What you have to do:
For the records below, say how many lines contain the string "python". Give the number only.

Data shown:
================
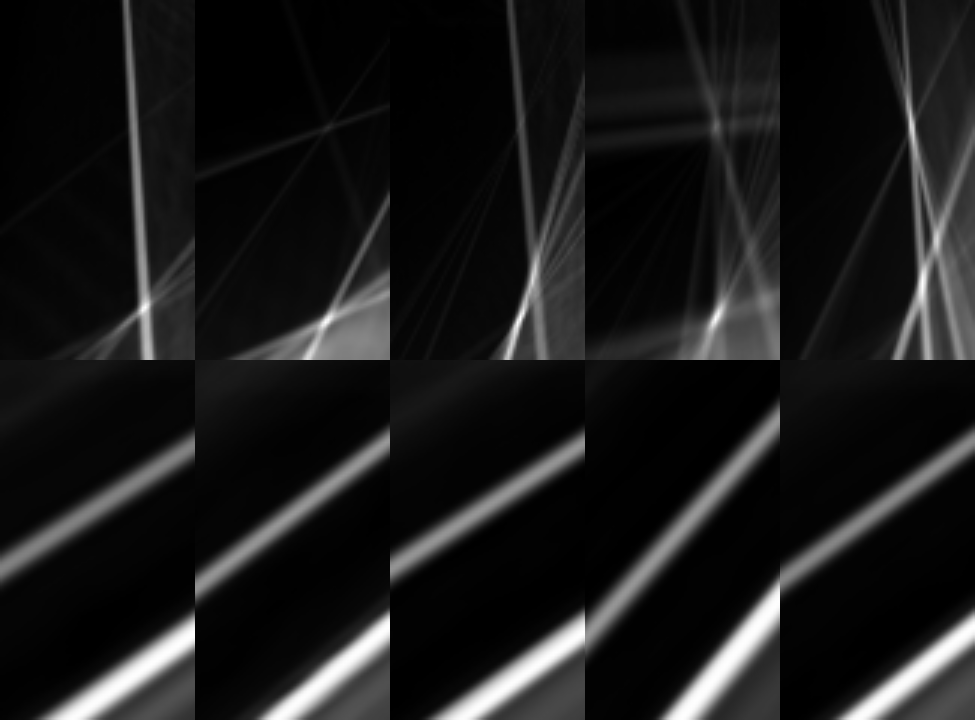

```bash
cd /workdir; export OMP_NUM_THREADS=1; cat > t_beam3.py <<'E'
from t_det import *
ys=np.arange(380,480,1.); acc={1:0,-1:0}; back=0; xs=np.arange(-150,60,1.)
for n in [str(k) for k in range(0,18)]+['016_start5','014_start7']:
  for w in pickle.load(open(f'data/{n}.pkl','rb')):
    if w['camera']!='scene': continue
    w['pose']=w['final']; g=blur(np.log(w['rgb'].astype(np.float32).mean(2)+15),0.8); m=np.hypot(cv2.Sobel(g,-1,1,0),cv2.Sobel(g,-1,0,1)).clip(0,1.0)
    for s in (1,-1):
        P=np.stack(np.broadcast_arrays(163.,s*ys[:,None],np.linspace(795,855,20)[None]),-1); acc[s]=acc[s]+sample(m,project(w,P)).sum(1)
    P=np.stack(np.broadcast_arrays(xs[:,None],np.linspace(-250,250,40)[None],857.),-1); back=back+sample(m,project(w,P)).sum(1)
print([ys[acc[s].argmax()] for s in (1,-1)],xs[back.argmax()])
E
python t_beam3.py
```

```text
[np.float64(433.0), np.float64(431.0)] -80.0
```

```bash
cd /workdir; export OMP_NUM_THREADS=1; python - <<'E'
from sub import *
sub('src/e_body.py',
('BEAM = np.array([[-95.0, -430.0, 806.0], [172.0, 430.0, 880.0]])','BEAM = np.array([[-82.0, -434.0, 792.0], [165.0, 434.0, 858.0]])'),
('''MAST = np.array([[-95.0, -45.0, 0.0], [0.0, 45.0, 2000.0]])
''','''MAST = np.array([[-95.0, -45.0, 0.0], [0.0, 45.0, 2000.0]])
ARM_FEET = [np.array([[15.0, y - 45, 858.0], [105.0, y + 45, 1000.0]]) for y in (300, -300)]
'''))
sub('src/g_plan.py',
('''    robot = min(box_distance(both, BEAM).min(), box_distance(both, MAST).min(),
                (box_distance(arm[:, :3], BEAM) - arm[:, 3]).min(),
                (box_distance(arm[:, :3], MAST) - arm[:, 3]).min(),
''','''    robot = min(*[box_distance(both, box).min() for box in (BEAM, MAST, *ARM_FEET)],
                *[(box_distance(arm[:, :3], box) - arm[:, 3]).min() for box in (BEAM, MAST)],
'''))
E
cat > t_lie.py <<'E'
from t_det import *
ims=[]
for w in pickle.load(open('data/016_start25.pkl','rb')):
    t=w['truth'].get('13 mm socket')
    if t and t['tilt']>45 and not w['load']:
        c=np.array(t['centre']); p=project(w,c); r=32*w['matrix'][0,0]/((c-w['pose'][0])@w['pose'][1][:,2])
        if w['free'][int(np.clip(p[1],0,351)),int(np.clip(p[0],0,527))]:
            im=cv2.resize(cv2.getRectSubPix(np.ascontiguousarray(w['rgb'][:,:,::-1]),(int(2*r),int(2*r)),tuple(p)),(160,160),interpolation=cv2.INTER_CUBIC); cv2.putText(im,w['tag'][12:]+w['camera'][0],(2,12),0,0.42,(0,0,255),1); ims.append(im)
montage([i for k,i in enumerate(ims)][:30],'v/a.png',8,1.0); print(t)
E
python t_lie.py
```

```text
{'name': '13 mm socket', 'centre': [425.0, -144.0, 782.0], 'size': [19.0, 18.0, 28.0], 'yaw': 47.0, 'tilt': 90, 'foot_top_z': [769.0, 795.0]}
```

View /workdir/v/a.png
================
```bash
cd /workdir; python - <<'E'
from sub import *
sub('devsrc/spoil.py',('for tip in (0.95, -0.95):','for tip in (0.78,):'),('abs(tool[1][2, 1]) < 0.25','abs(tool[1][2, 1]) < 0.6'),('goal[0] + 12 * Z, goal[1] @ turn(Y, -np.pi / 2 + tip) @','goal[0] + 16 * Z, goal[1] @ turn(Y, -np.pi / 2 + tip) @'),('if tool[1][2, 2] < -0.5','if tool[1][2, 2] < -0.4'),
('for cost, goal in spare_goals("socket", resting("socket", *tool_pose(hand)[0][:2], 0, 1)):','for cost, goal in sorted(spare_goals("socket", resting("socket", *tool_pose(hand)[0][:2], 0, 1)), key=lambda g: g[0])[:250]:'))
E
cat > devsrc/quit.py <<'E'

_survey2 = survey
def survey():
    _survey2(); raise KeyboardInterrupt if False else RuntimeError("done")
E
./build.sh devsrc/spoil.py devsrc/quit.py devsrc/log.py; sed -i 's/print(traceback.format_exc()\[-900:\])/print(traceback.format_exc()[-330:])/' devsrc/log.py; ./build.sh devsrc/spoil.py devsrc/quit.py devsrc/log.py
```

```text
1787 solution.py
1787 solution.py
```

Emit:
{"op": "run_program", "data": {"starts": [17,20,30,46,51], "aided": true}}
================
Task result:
4